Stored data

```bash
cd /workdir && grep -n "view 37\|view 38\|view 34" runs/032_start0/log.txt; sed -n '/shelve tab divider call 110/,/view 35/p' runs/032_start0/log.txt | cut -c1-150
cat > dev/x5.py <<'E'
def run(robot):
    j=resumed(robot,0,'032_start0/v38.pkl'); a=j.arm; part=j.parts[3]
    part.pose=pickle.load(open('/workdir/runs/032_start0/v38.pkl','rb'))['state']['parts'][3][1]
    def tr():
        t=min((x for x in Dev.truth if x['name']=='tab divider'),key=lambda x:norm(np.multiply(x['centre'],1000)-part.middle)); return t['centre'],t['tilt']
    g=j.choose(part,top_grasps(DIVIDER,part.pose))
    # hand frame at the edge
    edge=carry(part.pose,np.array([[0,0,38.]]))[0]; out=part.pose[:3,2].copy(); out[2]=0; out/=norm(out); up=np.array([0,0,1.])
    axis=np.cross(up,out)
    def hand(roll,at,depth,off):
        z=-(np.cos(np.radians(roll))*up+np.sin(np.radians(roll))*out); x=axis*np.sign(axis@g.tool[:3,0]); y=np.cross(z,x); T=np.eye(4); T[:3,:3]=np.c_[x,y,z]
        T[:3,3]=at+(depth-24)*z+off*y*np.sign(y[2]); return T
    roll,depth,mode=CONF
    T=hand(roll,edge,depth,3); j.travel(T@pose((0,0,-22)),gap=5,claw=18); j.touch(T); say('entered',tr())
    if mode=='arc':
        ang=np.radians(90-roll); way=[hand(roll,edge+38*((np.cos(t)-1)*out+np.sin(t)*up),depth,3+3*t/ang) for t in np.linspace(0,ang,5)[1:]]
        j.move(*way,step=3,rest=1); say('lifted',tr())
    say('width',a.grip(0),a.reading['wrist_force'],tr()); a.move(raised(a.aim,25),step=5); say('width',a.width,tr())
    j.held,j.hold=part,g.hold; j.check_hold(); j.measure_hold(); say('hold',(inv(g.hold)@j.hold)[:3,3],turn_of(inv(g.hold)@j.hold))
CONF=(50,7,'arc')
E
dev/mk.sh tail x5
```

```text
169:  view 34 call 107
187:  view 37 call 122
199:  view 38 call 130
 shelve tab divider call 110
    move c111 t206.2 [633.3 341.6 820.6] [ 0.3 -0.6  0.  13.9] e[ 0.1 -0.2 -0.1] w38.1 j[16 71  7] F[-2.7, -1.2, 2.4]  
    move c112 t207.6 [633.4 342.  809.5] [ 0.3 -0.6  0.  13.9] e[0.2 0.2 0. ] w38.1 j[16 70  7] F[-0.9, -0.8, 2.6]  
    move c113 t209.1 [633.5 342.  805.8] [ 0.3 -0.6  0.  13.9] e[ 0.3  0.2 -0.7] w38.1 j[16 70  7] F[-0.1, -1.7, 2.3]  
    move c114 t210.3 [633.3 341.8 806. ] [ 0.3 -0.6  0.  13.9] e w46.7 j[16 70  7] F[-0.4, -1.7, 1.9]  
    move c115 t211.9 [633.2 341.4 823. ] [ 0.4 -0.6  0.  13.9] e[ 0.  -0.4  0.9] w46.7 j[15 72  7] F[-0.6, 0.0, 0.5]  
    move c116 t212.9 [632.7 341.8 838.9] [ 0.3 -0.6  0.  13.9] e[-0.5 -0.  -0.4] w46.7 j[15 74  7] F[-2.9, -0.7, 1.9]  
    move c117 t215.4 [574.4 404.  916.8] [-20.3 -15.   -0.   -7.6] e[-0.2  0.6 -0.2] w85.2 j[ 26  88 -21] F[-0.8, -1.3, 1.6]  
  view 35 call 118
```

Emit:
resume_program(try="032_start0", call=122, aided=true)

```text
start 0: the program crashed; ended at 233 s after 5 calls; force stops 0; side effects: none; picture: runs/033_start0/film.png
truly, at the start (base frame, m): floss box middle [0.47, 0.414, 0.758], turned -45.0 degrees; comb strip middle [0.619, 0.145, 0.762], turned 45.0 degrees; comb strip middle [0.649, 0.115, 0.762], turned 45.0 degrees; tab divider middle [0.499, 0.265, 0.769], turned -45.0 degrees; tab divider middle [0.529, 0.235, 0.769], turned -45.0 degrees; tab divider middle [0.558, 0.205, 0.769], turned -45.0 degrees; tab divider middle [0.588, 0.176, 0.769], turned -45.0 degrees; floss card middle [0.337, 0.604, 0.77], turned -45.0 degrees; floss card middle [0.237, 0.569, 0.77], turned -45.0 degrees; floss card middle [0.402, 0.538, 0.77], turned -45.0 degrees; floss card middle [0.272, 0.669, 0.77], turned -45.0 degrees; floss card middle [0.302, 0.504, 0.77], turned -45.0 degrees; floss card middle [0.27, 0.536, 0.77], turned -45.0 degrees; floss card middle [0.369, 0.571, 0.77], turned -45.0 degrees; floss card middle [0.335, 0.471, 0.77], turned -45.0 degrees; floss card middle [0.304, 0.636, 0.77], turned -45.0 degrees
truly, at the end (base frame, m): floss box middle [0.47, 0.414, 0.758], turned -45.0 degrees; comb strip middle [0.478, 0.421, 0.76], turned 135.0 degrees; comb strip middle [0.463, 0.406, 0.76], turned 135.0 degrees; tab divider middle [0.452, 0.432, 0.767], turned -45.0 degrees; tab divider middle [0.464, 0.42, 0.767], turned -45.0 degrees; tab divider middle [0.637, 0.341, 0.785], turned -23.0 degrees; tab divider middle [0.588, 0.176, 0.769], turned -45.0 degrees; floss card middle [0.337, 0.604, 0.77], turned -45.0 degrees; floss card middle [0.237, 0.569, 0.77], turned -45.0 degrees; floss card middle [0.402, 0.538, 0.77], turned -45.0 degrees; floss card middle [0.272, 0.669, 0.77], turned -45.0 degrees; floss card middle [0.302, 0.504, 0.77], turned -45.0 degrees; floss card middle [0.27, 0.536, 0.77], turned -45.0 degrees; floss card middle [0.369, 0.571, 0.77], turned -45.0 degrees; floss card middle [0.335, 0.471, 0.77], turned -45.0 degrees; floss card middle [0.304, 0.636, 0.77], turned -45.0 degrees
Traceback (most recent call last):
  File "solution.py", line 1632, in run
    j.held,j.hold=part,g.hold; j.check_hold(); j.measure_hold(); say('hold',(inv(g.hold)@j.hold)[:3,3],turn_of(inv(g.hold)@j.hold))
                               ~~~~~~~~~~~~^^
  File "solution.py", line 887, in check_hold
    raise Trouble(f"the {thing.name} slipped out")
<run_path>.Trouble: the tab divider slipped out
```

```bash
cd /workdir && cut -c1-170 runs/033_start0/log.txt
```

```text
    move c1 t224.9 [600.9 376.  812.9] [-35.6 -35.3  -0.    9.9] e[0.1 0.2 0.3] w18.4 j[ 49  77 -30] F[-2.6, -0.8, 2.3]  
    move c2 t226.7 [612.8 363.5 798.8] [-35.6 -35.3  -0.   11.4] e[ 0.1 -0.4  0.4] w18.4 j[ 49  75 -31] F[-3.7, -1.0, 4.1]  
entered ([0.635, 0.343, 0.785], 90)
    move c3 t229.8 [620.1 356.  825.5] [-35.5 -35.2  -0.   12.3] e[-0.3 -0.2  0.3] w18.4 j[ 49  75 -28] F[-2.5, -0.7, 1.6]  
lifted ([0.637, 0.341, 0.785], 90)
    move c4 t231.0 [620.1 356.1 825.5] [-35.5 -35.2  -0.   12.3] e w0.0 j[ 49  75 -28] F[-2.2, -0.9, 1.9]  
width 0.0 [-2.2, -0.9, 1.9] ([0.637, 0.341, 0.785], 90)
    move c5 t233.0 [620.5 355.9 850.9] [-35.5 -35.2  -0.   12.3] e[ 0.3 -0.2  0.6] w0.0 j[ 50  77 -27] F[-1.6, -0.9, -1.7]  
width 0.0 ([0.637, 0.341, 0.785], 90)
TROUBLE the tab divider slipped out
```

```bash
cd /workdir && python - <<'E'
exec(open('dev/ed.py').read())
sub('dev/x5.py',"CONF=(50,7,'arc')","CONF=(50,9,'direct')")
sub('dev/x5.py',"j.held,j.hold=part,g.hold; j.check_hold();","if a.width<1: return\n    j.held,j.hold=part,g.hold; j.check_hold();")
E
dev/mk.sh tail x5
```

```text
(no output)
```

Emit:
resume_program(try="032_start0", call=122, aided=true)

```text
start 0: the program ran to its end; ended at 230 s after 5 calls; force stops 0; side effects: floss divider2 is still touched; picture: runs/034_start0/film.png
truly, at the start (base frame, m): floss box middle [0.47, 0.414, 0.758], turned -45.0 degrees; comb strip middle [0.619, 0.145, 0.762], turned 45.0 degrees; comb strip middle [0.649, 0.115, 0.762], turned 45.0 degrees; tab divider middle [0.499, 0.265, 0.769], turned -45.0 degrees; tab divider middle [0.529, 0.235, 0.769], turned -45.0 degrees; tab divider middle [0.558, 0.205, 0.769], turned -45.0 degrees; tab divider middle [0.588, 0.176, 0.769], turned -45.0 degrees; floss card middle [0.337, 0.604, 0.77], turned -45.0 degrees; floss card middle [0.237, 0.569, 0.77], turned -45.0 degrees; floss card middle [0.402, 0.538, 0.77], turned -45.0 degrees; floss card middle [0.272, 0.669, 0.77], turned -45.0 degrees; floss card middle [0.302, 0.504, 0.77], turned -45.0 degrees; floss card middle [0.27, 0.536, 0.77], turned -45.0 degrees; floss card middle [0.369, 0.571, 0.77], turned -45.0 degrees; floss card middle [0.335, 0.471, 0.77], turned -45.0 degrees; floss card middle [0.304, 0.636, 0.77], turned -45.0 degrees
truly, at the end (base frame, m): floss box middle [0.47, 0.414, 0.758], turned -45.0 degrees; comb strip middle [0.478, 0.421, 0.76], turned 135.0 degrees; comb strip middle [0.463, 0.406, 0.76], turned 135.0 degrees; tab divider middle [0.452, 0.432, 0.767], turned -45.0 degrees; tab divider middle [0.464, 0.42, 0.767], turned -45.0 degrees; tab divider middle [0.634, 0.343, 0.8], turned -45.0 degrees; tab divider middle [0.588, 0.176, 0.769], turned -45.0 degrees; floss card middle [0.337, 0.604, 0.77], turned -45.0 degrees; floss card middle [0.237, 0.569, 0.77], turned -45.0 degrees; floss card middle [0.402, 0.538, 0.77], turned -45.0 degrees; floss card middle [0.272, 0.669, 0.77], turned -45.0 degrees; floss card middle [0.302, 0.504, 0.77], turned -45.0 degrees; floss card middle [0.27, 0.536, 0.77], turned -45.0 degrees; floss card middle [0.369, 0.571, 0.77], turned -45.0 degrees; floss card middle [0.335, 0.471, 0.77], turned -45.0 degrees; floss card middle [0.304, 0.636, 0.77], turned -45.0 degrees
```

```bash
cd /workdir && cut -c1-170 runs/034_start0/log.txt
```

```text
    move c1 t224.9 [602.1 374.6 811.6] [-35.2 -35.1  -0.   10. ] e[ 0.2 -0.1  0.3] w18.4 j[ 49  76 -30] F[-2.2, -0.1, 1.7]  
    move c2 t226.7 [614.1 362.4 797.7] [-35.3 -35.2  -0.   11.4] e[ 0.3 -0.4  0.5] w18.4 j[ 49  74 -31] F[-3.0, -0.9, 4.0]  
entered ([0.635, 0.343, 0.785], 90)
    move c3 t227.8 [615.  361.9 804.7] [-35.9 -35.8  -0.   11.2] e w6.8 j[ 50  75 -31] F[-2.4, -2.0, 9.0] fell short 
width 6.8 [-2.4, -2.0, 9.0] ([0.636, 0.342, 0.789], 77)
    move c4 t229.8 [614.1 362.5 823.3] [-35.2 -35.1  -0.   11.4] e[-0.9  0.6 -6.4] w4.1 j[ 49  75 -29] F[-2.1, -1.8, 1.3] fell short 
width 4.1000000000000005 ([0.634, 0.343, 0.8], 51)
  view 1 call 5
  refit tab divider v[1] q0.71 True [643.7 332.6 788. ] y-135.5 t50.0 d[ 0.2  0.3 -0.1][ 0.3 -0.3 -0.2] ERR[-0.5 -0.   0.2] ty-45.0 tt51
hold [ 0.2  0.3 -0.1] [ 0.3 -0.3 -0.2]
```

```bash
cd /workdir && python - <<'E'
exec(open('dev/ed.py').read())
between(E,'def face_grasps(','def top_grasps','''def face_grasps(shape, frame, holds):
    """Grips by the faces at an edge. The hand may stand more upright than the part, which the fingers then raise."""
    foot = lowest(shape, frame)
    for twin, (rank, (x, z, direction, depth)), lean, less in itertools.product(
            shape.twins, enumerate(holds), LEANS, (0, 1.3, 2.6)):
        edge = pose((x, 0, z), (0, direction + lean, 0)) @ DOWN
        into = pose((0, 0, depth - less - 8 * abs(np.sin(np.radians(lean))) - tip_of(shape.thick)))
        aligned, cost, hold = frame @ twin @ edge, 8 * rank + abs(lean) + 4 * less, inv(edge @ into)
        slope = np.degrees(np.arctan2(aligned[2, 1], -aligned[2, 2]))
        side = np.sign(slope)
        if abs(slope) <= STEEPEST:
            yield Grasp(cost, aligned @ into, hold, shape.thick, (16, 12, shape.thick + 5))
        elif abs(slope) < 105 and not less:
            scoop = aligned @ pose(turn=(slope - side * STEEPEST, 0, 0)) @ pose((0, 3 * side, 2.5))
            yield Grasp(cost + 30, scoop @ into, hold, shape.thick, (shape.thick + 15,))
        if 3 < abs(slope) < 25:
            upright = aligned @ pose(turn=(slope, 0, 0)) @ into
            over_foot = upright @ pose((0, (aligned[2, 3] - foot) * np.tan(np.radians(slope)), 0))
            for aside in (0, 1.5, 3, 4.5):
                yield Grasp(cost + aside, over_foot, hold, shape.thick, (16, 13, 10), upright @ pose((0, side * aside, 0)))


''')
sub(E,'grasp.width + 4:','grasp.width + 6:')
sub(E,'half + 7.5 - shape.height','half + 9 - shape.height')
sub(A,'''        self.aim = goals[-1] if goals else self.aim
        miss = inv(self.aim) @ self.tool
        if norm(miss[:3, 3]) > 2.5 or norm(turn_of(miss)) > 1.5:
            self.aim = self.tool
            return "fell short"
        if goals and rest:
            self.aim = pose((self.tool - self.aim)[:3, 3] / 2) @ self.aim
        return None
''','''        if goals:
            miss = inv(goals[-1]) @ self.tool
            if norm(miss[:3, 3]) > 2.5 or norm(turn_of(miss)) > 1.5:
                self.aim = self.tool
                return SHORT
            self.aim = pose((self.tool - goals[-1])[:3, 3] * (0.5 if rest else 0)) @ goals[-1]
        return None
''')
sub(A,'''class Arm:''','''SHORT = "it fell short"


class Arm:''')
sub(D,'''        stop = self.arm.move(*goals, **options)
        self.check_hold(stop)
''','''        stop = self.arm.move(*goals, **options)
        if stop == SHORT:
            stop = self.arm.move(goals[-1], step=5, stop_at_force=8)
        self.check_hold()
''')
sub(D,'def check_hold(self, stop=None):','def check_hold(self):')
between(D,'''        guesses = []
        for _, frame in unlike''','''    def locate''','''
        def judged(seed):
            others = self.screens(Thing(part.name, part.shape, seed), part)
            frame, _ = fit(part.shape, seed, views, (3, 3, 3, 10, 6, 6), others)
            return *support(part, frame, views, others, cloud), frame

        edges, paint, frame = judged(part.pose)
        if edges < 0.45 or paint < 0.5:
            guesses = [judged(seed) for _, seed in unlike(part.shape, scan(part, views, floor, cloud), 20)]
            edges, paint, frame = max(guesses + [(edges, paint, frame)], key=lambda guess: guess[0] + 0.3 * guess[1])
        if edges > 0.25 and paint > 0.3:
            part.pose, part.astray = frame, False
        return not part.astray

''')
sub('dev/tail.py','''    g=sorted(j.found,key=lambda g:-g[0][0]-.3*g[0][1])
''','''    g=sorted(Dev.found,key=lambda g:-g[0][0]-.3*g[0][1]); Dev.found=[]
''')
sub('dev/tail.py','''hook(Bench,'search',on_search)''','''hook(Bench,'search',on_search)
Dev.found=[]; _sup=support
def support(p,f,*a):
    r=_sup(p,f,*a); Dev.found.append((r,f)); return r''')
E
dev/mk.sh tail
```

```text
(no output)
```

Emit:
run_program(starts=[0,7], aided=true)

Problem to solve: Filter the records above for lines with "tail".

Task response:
dev/mk.sh tail x5
dev/mk.sh tail x5
sub('dev/tail.py','''    g=sorted(j.found,key=lambda g:-g[0][0]-.3*g[0][1])
sub('dev/tail.py','''hook(Bench,'search',on_search)''','''hook(Bench,'search',on_search)
dev/mk.sh tail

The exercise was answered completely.